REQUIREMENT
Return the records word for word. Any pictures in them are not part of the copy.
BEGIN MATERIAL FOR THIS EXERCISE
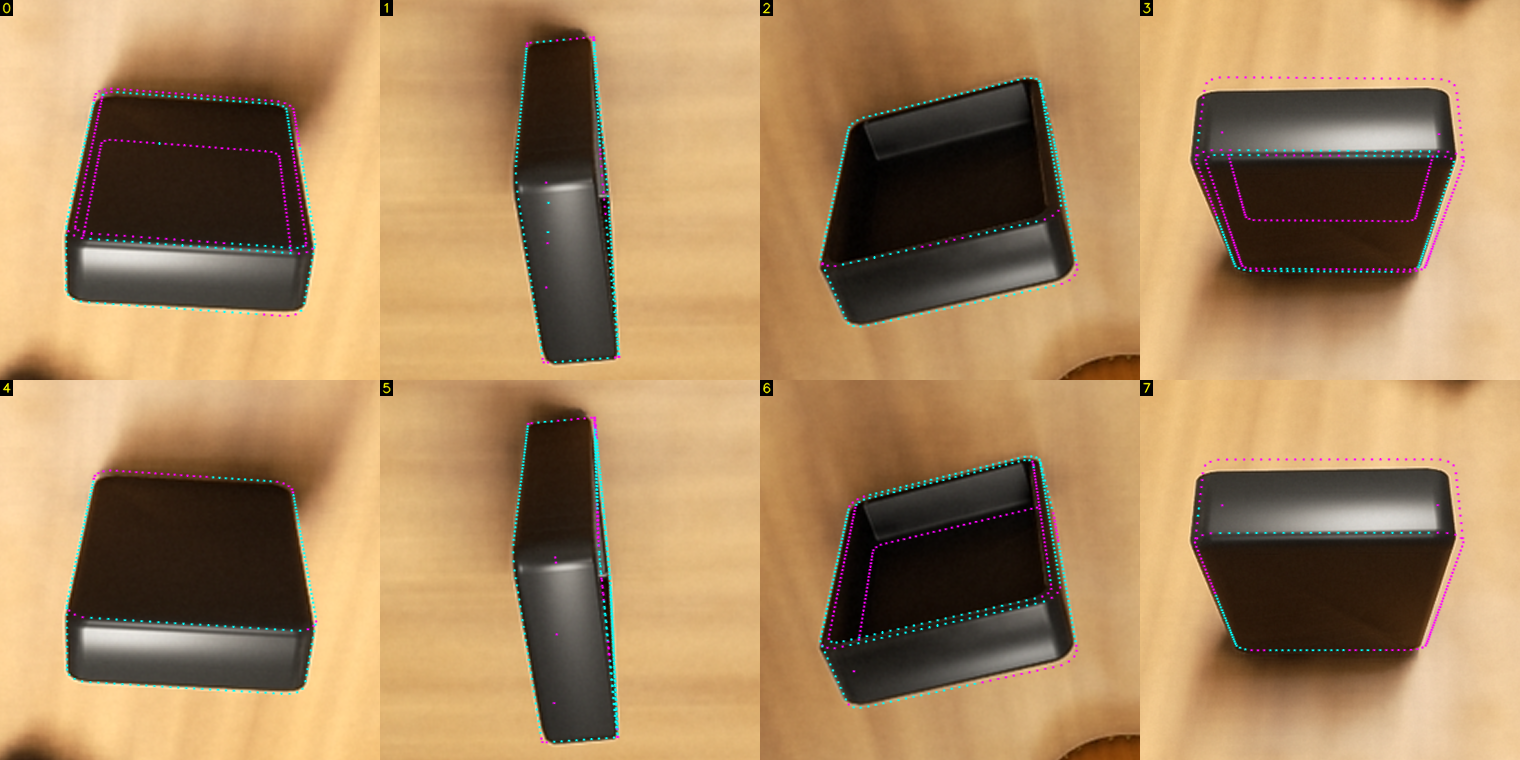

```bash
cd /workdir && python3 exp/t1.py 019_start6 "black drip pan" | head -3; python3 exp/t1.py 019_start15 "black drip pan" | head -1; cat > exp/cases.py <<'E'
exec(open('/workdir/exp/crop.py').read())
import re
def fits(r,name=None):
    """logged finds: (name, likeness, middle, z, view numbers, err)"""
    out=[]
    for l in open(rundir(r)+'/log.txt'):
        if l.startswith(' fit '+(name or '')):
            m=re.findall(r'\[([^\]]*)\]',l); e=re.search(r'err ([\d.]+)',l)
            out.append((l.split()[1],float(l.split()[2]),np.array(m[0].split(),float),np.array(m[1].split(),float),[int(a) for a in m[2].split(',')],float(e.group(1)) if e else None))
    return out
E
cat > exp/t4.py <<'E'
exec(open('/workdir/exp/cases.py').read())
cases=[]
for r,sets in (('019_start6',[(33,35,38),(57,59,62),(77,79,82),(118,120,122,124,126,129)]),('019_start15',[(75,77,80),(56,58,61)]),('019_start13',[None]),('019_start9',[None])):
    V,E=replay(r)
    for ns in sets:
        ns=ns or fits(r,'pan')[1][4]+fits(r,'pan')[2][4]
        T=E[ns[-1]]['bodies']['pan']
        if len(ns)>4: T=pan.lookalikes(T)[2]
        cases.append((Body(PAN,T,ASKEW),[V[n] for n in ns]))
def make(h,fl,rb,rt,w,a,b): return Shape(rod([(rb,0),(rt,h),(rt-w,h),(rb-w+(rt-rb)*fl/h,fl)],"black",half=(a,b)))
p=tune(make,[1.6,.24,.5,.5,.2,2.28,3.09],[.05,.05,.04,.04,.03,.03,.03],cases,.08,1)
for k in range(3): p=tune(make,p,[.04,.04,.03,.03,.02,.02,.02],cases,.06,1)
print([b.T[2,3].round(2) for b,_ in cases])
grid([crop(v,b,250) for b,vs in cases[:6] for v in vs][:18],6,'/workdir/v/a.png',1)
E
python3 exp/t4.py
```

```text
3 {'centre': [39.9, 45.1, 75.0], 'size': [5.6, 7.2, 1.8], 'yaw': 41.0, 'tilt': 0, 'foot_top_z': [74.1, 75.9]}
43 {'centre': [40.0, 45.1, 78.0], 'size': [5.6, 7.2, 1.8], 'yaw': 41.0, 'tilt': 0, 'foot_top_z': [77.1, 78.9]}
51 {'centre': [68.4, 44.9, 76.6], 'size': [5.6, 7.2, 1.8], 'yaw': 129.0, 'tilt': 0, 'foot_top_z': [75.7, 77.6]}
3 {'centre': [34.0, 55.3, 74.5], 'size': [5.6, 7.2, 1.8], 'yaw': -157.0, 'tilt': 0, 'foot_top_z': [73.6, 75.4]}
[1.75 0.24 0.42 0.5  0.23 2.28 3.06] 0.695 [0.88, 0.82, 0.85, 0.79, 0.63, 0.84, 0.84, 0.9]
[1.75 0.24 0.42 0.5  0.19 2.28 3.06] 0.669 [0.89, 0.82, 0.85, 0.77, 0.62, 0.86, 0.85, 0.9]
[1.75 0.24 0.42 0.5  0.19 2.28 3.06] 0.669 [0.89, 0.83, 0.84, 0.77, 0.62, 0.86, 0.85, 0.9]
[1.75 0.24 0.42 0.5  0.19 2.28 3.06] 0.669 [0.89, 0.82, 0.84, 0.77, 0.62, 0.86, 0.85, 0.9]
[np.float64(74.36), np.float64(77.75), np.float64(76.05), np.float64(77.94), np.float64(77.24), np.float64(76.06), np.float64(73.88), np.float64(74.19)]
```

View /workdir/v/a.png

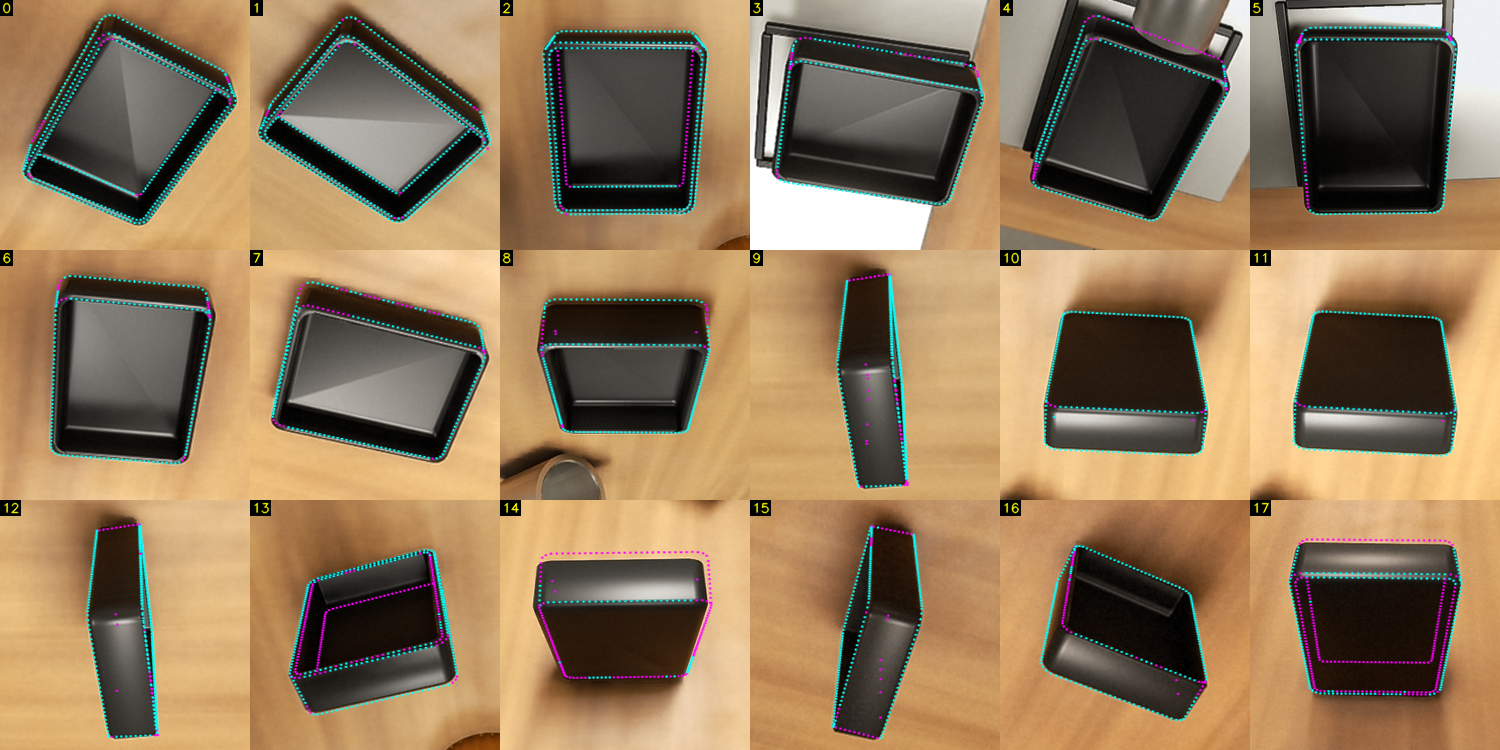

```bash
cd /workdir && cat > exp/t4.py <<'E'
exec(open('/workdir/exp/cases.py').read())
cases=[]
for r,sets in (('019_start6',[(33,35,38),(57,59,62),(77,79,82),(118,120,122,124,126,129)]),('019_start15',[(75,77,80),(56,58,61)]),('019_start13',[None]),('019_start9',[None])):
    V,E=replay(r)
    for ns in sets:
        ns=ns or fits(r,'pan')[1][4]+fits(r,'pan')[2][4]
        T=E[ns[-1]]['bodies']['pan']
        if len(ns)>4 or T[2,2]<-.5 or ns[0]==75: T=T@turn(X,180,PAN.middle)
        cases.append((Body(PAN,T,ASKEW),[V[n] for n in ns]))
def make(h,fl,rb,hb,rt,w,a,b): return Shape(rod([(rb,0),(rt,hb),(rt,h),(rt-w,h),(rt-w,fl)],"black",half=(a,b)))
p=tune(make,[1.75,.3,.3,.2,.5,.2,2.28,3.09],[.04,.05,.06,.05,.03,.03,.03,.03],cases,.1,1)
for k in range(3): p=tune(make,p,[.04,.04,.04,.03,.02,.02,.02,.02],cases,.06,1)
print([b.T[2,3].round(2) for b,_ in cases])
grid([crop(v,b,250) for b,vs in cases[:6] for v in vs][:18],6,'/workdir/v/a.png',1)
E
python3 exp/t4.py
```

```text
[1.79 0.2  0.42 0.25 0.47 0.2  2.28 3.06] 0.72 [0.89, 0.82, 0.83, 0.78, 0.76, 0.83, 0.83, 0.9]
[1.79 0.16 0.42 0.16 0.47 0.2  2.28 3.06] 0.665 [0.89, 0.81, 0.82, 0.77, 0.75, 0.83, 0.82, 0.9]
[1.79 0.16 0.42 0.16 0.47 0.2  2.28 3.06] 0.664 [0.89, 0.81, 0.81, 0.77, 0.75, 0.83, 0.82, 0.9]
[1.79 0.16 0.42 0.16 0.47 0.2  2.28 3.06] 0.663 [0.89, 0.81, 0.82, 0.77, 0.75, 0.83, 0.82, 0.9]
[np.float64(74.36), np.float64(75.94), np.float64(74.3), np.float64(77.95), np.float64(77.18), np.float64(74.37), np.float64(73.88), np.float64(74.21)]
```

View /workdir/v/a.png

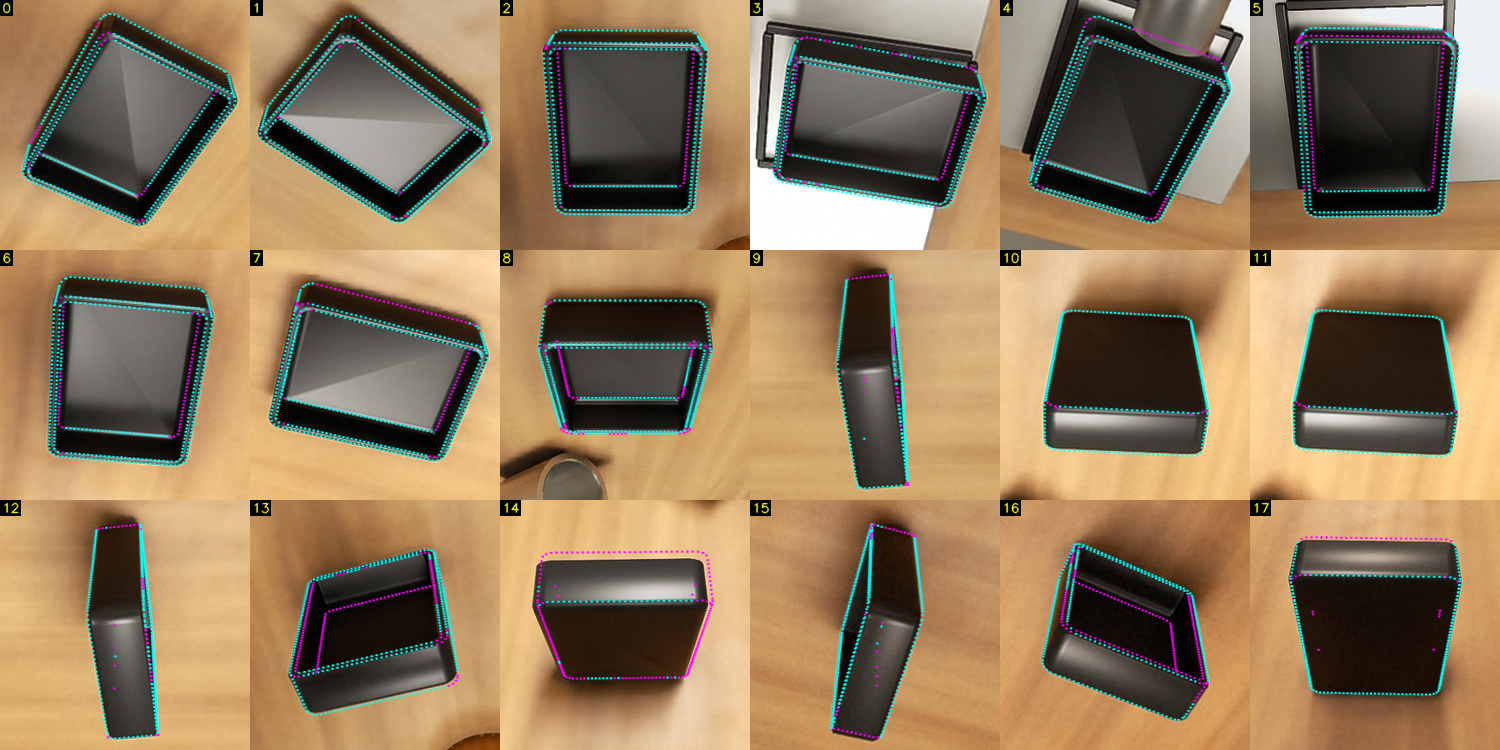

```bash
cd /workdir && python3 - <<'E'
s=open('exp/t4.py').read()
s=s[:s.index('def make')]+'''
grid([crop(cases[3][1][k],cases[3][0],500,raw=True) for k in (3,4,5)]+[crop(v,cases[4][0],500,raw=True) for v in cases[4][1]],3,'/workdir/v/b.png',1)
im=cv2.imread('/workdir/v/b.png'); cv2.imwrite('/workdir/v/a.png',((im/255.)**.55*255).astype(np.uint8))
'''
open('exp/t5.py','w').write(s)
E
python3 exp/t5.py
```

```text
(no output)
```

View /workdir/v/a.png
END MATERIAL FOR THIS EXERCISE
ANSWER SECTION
```bash
cd /workdir && python3 exp/t1.py 019_start6 "black drip pan" | head -3; python3 exp/t1.py 019_start15 "black drip pan" | head -1; cat > exp/cases.py <<'E'
exec(open('/workdir/exp/crop.py').read())
import re
def fits(r,name=None):
    """logged finds: (name, likeness, middle, z, view numbers, err)"""
    out=[]
    for l in open(rundir(r)+'/log.txt'):
        if l.startswith(' fit '+(name or '')):
            m=re.findall(r'\[([^\]]*)\]',l); e=re.search(r'err ([\d.]+)',l)
            out.append((l.split()[1],float(l.split()[2]),np.array(m[0].split(),float),np.array(m[1].split(),float),[int(a) for a in m[2].split(',')],float(e.group(1)) if e else None))
    return out
E
cat > exp/t4.py <<'E'
exec(open('/workdir/exp/cases.py').read())
cases=[]
for r,sets in (('019_start6',[(33,35,38),(57,59,62),(77,79,82),(118,120,122,124,126,129)]),('019_start15',[(75,77,80),(56,58,61)]),('019_start13',[None]),('019_start9',[None])):
    V,E=replay(r)
    for ns in sets:
        ns=ns or fits(r,'pan')[1][4]+fits(r,'pan')[2][4]
        T=E[ns[-1]]['bodies']['pan']
        if len(ns)>4: T=pan.lookalikes(T)[2]
        cases.append((Body(PAN,T,ASKEW),[V[n] for n in ns]))
def make(h,fl,rb,rt,w,a,b): return Shape(rod([(rb,0),(rt,h),(rt-w,h),(rb-w+(rt-rb)*fl/h,fl)],"black",half=(a,b)))
p=tune(make,[1.6,.24,.5,.5,.2,2.28,3.09],[.05,.05,.04,.04,.03,.03,.03],cases,.08,1)
for k in range(3): p=tune(make,p,[.04,.04,.03,.03,.02,.02,.02],cases,.06,1)
print([b.T[2,3].round(2) for b,_ in cases])
grid([crop(v,b,250) for b,vs in cases[:6] for v in vs][:18],6,'/workdir/v/a.png',1)
E
python3 exp/t4.py
```

```text
3 {'centre': [39.9, 45.1, 75.0], 'size': [5.6, 7.2, 1.8], 'yaw': 41.0, 'tilt': 0, 'foot_top_z': [74.1, 75.9]}
43 {'centre': [40.0, 45.1, 78.0], 'size': [5.6, 7.2, 1.8], 'yaw': 41.0, 'tilt': 0, 'foot_top_z': [77.1, 78.9]}
51 {'centre': [68.4, 44.9, 76.6], 'size': [5.6, 7.2, 1.8], 'yaw': 129.0, 'tilt': 0, 'foot_top_z': [75.7, 77.6]}
3 {'centre': [34.0, 55.3, 74.5], 'size': [5.6, 7.2, 1.8], 'yaw': -157.0, 'tilt': 0, 'foot_top_z': [73.6, 75.4]}
[1.75 0.24 0.42 0.5  0.23 2.28 3.06] 0.695 [0.88, 0.82, 0.85, 0.79, 0.63, 0.84, 0.84, 0.9]
[1.75 0.24 0.42 0.5  0.19 2.28 3.06] 0.669 [0.89, 0.82, 0.85, 0.77, 0.62, 0.86, 0.85, 0.9]
[1.75 0.24 0.42 0.5  0.19 2.28 3.06] 0.669 [0.89, 0.83, 0.84, 0.77, 0.62, 0.86, 0.85, 0.9]
[1.75 0.24 0.42 0.5  0.19 2.28 3.06] 0.669 [0.89, 0.82, 0.84, 0.77, 0.62, 0.86, 0.85, 0.9]
[np.float64(74.36), np.float64(77.75), np.float64(76.05), np.float64(77.94), np.float64(77.24), np.float64(76.06), np.float64(73.88), np.float64(74.19)]
```

View /workdir/v/a.png


```bash
cd /workdir && cat > exp/t4.py <<'E'
exec(open('/workdir/exp/cases.py').read())
cases=[]
for r,sets in (('019_start6',[(33,35,38),(57,59,62),(77,79,82),(118,120,122,124,126,129)]),('019_start15',[(75,77,80),(56,58,61)]),('019_start13',[None]),('019_start9',[None])):
    V,E=replay(r)
    for ns in sets:
        ns=ns or fits(r,'pan')[1][4]+fits(r,'pan')[2][4]
        T=E[ns[-1]]['bodies']['pan']
        if len(ns)>4 or T[2,2]<-.5 or ns[0]==75: T=T@turn(X,180,PAN.middle)
        cases.append((Body(PAN,T,ASKEW),[V[n] for n in ns]))
def make(h,fl,rb,hb,rt,w,a,b): return Shape(rod([(rb,0),(rt,hb),(rt,h),(rt-w,h),(rt-w,fl)],"black",half=(a,b)))
p=tune(make,[1.75,.3,.3,.2,.5,.2,2.28,3.09],[.04,.05,.06,.05,.03,.03,.03,.03],cases,.1,1)
for k in range(3): p=tune(make,p,[.04,.04,.04,.03,.02,.02,.02,.02],cases,.06,1)
print([b.T[2,3].round(2) for b,_ in cases])
grid([crop(v,b,250) for b,vs in cases[:6] for v in vs][:18],6,'/workdir/v/a.png',1)
E
python3 exp/t4.py
```

```text
[1.79 0.2  0.42 0.25 0.47 0.2  2.28 3.06] 0.72 [0.89, 0.82, 0.83, 0.78, 0.76, 0.83, 0.83, 0.9]
[1.79 0.16 0.42 0.16 0.47 0.2  2.28 3.06] 0.665 [0.89, 0.81, 0.82, 0.77, 0.75, 0.83, 0.82, 0.9]
[1.79 0.16 0.42 0.16 0.47 0.2  2.28 3.06] 0.664 [0.89, 0.81, 0.81, 0.77, 0.75, 0.83, 0.82, 0.9]
[1.79 0.16 0.42 0.16 0.47 0.2  2.28 3.06] 0.663 [0.89, 0.81, 0.82, 0.77, 0.75, 0.83, 0.82, 0.9]
[np.float64(74.36), np.float64(75.94), np.float64(74.3), np.float64(77.95), np.float64(77.18), np.float64(74.37), np.float64(73.88), np.float64(74.21)]
```

View /workdir/v/a.png


```bash
cd /workdir && python3 - <<'E'
s=open('exp/t4.py').read()
s=s[:s.index('def make')]+'''
grid([crop(cases[3][1][k],cases[3][0],500,raw=True) for k in (3,4,5)]+[crop(v,cases[4][0],500,raw=True) for v in cases[4][1]],3,'/workdir/v/b.png',1)
im=cv2.imread('/workdir/v/b.png'); cv2.imwrite('/workdir/v/a.png',((im/255.)**.55*255).astype(np.uint8))
'''
open('exp/t5.py','w').write(s)
E
python3 exp/t5.py
```

```text
(no output)
```

View /workdir/v/a.png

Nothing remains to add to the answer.